The new Companies Act, 2013, the revised listing agreement and the Companies (Management and Administration) Rules, 2014, have made it compulsory for all listed companies and companies having over 1000 shareholders to pass their shareholders’ resolutions by way of electronic voting. For shareholders who cannot cast their vote electronically, voting is required to be conducted by way of postal ballot system. Further, Rule 20(vi) of the Companies (Management and Administration) Rules, 2014 requires that all voting by electronic means should be concluded 3 days prior to the date of the general meeting. These provisions seem to imply that general meetings of shareholders like AGMs and EGMs have now become a mere procedural drill as no voting exercise needs to be conducted during such meetings.

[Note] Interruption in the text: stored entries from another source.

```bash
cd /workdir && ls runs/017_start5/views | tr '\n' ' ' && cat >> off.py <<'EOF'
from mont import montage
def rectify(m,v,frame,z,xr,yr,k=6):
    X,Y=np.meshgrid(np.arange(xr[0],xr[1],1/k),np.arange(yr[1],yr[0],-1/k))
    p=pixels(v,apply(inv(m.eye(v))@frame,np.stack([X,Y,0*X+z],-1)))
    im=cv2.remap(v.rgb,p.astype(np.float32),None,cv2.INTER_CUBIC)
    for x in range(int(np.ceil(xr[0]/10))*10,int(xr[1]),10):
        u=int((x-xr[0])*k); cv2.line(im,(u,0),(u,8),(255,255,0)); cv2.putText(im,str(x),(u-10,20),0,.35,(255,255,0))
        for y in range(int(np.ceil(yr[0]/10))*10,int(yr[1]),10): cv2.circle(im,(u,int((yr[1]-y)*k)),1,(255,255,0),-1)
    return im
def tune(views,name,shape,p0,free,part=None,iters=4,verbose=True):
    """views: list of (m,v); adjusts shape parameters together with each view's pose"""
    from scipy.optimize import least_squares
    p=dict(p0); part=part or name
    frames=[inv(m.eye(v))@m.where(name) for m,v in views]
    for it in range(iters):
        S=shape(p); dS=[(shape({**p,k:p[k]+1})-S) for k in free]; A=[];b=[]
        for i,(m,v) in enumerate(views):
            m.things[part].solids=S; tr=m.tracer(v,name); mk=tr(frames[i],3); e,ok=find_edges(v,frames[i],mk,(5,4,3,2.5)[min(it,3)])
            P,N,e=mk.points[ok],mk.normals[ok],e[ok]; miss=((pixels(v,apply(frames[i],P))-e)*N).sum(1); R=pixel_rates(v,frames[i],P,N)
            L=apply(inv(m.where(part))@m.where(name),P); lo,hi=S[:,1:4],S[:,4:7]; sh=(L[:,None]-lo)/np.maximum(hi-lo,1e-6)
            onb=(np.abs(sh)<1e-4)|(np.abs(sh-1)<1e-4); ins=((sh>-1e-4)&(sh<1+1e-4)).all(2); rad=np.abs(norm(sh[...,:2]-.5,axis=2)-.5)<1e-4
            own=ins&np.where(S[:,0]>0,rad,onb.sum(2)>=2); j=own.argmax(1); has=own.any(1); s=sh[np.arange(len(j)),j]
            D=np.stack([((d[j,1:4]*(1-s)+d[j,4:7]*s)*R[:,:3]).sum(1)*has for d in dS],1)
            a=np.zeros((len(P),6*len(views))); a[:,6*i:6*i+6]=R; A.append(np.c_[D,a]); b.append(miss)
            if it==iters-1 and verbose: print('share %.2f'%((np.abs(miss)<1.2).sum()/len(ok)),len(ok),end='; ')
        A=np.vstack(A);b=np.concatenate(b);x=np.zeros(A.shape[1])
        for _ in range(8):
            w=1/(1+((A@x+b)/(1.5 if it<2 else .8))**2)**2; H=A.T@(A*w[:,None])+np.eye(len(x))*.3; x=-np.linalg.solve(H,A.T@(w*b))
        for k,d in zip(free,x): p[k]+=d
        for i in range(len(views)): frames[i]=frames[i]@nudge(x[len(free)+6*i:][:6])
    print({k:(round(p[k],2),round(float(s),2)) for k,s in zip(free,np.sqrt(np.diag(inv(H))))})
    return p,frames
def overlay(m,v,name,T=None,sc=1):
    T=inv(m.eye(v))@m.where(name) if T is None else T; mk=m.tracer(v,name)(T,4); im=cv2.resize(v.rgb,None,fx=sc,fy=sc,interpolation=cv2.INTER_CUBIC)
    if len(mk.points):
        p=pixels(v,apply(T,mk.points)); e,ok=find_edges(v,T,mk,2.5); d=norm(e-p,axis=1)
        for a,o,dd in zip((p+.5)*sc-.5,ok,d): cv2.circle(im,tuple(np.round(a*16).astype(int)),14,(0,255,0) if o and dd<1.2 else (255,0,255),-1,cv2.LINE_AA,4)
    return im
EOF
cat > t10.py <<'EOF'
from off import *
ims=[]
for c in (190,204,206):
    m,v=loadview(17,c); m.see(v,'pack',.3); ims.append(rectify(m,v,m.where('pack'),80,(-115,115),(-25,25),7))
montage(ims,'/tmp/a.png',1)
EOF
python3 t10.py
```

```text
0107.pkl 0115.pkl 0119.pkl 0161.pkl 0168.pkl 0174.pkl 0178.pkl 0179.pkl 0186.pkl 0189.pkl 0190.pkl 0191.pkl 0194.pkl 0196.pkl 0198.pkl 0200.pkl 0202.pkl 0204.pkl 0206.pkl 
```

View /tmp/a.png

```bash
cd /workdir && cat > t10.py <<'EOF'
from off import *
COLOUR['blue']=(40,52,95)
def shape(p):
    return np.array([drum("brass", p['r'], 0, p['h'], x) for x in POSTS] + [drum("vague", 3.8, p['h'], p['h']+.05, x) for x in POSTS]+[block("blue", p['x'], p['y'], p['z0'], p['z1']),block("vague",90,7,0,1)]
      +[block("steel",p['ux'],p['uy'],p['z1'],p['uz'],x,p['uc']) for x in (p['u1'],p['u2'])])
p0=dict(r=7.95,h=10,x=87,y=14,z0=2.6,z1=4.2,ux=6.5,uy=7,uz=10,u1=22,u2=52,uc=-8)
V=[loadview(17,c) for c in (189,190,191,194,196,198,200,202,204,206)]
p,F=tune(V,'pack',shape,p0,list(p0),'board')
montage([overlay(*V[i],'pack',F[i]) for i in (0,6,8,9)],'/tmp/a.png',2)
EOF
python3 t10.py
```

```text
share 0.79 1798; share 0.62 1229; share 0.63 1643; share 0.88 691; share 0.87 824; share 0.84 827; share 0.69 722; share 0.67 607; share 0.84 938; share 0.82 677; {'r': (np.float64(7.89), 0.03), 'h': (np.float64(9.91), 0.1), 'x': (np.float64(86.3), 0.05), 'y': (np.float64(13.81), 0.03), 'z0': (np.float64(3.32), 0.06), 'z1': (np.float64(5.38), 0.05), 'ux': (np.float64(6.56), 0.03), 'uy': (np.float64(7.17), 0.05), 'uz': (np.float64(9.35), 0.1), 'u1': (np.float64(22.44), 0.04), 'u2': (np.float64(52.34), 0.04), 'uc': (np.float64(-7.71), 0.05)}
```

This issue has also been debated before the Bombay High Court in relation to a scheme of amalgamation involving Godrej Industries. The High Court while recognizing the anomaly of law, emphasized the need for voting during physical meetings of shareholders in AGMs and EGMs. It was of the view that every shareholder has an inalienable right to ask questions, seek clarifications and receive responses before deciding his vote. A physical gathering of shareholders provides such a forum for deliberation, confrontation and face-to-face accountability. While undecided shareholders may make up their minds during a meeting, those shareholders who have strong views may attempt to persuade others. Merely receiving countless pages of information is not sufficient for a shareholder to exercise his right to participate and cast an informed vote.
Taking the view that the elimination of all shareholder participation at an actual meeting is anathema to some of the most vital shareholders’ rights, the High Court directed the Central Government and SEBI to file their replies before it for full consideration of the issues.